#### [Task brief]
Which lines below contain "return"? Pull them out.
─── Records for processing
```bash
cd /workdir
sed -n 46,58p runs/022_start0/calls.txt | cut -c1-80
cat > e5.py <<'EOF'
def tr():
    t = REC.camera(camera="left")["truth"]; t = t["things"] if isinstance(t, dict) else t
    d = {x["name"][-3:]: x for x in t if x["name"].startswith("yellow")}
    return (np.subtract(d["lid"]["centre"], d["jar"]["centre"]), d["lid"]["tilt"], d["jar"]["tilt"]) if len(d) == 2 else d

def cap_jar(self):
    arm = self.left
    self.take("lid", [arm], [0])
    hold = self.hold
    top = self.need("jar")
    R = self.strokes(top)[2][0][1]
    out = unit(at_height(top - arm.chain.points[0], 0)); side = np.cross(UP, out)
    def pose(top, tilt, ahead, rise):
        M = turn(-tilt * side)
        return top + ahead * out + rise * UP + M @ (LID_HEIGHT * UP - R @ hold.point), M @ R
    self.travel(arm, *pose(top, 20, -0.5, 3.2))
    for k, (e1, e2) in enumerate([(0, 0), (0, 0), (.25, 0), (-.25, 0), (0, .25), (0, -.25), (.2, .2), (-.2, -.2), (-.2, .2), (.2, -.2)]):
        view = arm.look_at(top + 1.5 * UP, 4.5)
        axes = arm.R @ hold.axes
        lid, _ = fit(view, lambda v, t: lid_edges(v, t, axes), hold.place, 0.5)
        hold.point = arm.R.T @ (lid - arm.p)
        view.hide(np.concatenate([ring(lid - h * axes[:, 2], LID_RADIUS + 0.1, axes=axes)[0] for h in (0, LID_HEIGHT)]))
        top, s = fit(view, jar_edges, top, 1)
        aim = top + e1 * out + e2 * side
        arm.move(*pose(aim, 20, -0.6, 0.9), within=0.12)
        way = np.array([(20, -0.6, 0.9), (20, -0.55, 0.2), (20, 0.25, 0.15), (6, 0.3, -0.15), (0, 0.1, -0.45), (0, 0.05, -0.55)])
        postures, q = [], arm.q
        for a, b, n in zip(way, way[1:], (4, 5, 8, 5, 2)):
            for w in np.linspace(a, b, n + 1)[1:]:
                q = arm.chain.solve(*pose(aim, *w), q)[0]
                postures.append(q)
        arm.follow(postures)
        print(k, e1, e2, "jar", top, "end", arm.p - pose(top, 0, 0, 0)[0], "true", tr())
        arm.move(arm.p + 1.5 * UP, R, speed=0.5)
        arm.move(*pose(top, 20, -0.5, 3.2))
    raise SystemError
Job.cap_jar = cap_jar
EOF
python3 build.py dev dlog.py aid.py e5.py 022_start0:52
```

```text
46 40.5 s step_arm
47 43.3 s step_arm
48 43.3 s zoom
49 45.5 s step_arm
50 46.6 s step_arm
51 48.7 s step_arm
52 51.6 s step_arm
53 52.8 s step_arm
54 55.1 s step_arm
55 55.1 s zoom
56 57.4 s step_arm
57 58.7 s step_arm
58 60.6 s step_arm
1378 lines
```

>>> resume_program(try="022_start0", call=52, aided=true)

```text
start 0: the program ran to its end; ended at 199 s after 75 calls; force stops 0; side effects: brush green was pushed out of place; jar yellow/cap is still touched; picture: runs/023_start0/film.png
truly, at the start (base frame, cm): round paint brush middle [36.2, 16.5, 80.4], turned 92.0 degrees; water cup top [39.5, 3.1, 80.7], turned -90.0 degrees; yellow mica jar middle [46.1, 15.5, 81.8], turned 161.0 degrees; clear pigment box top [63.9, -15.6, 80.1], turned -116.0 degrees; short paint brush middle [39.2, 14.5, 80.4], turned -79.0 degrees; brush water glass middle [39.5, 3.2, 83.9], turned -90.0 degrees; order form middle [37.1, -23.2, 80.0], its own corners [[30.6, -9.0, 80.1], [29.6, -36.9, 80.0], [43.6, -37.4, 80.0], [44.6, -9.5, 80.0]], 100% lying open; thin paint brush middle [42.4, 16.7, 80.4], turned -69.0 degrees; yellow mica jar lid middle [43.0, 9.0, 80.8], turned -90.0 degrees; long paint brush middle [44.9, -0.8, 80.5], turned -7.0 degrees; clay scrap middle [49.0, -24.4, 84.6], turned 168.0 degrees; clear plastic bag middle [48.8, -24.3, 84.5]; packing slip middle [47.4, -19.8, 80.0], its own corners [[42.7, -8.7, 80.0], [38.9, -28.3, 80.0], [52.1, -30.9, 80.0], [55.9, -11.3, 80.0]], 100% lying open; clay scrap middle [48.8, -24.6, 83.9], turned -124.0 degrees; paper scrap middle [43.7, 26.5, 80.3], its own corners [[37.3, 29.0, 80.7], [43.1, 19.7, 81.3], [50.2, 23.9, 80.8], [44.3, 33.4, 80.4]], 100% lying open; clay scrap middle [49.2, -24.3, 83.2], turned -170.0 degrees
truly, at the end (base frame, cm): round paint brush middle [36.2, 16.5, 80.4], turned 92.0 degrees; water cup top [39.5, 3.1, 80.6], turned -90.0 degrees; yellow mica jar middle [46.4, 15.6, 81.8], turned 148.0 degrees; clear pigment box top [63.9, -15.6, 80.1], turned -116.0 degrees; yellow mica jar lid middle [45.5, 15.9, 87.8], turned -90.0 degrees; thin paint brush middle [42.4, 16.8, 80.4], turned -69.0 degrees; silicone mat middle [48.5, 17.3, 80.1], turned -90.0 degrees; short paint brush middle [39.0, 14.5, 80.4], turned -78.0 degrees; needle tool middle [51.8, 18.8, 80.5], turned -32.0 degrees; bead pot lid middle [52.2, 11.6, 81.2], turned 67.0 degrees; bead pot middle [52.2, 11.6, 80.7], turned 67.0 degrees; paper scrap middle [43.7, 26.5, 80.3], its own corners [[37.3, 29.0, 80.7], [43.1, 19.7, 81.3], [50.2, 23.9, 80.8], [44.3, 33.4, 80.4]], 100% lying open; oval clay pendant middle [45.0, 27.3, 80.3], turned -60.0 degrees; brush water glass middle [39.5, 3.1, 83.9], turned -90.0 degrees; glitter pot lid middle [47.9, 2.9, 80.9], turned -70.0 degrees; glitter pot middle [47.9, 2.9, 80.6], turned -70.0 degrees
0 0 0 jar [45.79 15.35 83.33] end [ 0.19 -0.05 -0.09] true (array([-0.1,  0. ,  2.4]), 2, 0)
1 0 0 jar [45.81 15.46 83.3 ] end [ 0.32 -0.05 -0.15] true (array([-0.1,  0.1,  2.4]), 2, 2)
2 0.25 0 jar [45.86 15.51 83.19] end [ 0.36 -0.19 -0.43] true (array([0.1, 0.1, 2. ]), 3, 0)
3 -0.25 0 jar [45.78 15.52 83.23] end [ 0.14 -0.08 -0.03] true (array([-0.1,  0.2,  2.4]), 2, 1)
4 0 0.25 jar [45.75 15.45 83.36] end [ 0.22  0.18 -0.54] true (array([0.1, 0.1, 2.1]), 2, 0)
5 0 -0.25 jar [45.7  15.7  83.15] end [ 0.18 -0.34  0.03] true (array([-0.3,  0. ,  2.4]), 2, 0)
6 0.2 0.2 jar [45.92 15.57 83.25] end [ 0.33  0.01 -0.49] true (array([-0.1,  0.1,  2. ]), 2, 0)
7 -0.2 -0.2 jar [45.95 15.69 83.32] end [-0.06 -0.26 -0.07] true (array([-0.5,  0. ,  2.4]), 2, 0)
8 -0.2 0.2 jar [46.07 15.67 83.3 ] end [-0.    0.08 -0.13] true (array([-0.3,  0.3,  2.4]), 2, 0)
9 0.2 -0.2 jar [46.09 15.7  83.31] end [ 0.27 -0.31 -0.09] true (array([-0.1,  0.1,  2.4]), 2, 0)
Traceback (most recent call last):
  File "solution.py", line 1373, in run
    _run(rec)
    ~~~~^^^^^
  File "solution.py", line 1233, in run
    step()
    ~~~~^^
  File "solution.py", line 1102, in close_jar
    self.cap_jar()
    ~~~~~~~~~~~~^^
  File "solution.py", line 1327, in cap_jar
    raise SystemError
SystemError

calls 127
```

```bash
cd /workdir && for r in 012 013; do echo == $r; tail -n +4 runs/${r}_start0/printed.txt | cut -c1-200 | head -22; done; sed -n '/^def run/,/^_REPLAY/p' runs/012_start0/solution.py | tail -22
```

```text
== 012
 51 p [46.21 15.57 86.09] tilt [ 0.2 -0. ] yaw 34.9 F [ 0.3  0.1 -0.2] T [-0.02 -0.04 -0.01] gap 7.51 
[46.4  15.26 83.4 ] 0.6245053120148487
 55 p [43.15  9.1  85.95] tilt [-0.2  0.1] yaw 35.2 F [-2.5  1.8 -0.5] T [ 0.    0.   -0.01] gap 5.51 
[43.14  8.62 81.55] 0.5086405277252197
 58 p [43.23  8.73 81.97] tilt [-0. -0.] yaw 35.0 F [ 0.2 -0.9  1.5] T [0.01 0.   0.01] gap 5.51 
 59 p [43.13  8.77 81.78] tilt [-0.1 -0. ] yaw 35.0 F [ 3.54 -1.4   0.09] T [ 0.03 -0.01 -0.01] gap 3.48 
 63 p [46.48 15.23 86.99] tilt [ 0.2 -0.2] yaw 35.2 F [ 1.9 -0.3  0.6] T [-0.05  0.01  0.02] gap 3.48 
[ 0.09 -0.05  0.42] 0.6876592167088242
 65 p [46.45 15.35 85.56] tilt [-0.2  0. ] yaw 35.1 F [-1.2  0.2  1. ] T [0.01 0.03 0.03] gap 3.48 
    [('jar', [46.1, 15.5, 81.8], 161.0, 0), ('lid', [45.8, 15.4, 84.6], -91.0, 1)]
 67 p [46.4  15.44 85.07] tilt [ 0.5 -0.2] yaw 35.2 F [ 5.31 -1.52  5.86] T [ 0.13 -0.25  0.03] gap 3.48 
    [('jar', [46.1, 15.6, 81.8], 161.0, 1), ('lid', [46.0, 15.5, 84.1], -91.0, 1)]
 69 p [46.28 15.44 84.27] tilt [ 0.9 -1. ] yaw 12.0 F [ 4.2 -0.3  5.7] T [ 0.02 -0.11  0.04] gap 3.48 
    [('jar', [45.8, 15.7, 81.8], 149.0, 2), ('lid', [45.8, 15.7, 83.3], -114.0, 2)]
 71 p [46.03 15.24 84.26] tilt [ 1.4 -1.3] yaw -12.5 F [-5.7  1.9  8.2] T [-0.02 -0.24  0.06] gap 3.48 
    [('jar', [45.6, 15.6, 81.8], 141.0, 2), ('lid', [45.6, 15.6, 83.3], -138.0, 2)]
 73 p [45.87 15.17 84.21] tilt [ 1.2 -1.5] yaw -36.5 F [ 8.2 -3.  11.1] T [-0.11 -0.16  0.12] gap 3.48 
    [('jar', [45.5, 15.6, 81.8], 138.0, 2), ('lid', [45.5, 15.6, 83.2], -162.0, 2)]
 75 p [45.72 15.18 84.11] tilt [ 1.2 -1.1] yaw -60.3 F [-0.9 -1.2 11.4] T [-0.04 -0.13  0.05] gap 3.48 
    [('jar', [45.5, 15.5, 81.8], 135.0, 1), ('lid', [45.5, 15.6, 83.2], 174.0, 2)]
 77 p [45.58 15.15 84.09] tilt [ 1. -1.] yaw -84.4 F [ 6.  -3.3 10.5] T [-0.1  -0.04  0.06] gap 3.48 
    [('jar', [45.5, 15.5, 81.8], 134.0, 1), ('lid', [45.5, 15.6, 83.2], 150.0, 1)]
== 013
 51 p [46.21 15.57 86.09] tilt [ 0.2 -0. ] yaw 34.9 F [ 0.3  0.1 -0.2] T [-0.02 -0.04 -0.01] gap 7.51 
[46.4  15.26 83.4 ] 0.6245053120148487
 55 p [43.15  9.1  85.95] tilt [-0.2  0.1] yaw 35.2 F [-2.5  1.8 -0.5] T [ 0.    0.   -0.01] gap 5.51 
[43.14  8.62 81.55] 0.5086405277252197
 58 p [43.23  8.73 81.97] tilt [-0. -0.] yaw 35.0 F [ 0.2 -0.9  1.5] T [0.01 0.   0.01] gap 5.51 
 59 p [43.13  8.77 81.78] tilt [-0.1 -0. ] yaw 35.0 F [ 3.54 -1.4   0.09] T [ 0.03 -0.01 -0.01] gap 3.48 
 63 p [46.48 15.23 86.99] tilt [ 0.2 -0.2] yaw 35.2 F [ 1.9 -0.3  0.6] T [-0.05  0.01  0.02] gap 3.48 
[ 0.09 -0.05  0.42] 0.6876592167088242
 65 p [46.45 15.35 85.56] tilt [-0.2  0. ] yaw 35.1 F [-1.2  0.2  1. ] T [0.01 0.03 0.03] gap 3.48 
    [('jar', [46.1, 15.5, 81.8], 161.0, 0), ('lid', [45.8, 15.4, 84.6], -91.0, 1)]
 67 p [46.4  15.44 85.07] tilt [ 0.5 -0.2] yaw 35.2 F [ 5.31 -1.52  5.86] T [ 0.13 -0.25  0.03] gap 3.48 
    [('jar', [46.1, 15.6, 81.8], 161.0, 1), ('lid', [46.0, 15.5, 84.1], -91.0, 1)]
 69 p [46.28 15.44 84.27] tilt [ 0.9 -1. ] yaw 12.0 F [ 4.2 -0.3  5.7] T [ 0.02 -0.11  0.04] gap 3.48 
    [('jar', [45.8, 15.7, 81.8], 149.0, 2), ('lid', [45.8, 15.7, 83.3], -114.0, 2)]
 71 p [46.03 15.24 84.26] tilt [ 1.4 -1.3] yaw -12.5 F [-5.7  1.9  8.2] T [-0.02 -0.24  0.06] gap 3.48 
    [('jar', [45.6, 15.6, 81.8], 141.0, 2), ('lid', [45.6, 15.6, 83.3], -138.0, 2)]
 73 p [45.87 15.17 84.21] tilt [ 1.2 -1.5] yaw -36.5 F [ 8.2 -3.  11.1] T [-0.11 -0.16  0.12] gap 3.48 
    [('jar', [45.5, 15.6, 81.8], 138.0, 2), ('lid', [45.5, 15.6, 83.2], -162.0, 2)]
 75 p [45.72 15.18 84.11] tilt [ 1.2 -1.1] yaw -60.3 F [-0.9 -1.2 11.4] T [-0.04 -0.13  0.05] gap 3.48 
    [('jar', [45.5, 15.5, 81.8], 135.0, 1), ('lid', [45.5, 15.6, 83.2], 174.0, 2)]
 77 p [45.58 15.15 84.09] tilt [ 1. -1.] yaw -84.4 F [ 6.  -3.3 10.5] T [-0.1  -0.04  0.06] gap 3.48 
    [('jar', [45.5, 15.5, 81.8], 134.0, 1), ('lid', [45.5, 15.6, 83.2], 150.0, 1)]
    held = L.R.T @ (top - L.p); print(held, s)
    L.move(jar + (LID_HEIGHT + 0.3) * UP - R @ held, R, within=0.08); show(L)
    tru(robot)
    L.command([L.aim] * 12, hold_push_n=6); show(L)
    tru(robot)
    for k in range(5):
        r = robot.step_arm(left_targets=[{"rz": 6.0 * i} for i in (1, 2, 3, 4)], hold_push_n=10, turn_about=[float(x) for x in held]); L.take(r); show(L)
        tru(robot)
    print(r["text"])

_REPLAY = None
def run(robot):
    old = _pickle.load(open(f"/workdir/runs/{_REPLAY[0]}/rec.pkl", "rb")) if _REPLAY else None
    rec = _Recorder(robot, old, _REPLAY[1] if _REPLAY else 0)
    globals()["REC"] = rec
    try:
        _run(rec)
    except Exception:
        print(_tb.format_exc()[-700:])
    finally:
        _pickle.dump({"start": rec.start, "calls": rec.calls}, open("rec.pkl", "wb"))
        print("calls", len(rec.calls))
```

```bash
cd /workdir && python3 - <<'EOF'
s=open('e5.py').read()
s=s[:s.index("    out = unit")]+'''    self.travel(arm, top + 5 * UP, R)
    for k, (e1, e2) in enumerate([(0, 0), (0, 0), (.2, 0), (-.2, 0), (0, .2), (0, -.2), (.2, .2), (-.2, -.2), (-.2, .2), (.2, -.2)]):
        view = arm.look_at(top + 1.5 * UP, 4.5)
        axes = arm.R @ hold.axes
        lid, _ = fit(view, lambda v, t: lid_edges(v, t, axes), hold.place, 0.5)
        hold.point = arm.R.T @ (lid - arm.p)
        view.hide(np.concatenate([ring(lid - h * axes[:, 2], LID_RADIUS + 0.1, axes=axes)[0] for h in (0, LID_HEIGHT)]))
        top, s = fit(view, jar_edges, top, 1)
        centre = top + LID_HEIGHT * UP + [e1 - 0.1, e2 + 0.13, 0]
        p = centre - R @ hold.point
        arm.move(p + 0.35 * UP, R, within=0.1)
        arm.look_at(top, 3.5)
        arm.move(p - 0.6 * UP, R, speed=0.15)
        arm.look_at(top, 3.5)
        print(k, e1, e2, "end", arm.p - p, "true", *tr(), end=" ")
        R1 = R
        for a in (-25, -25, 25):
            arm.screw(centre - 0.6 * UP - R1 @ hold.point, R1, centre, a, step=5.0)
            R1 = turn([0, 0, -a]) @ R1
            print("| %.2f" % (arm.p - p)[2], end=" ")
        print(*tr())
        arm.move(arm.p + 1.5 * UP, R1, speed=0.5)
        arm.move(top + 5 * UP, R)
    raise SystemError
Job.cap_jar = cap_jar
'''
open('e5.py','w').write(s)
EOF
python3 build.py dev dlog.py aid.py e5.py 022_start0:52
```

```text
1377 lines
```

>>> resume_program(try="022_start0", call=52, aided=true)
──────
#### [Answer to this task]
    return (np.subtract(d["lid"]["centre"], d["jar"]["centre"]), d["lid"]["tilt"], d["jar"]["tilt"]) if len(d) == 2 else d
        return top + ahead * out + rise * UP + M @ (LID_HEIGHT * UP - R @ hold.point), M @ R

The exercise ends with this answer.